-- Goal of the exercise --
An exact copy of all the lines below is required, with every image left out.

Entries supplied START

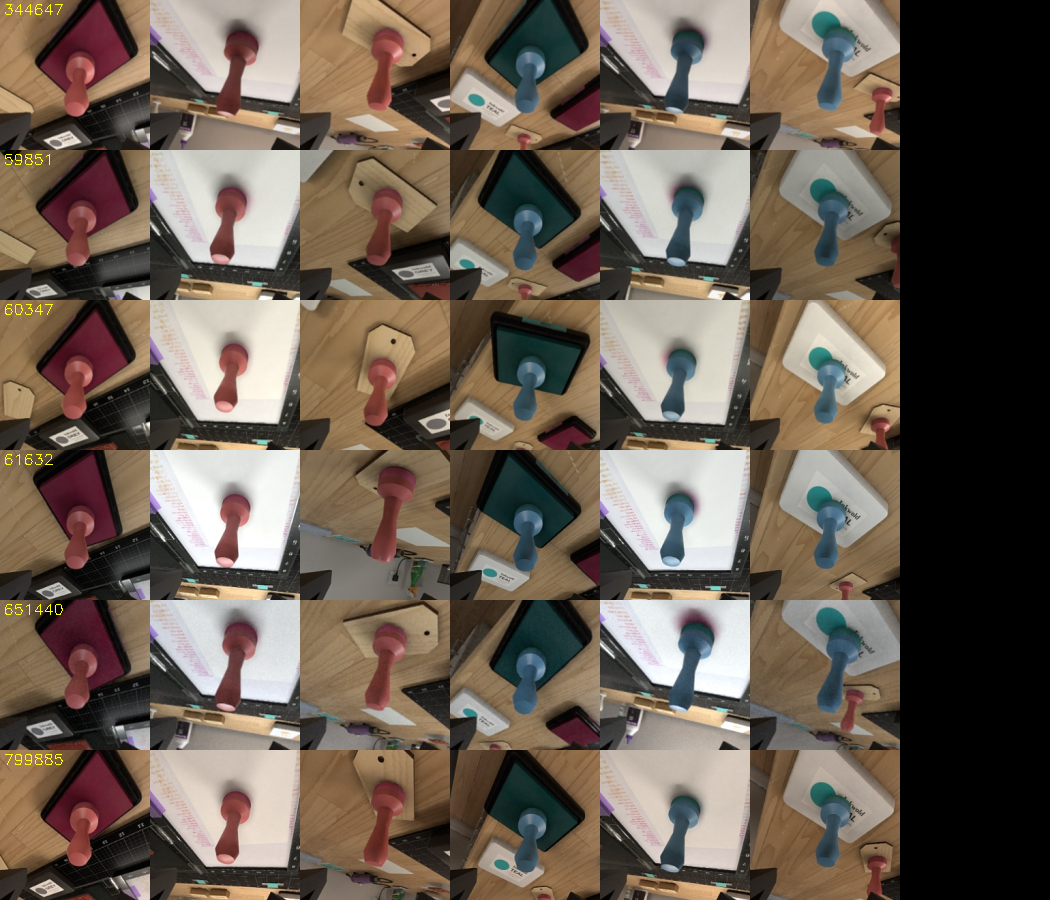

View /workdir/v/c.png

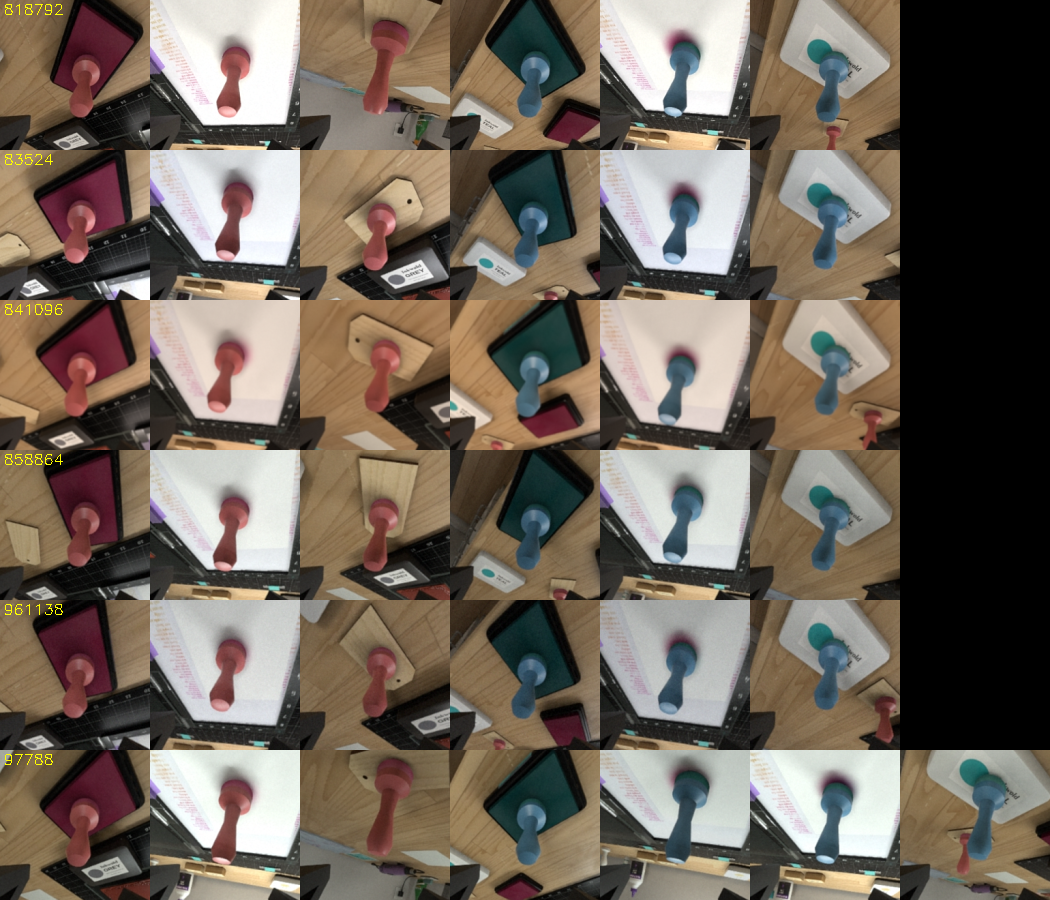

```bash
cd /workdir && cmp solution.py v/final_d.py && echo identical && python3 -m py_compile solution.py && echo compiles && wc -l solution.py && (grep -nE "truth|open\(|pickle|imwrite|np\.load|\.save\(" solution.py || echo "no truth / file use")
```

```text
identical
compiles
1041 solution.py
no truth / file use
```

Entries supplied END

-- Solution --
View /workdir/v/c.png


```bash
cd /workdir && cmp solution.py v/final_d.py && echo identical && python3 -m py_compile solution.py && echo compiles && wc -l solution.py && (grep -nE "truth|open\(|pickle|imwrite|np\.load|\.save\(" solution.py || echo "no truth / file use")
```

```text
identical
compiles
1041 solution.py
no truth / file use
```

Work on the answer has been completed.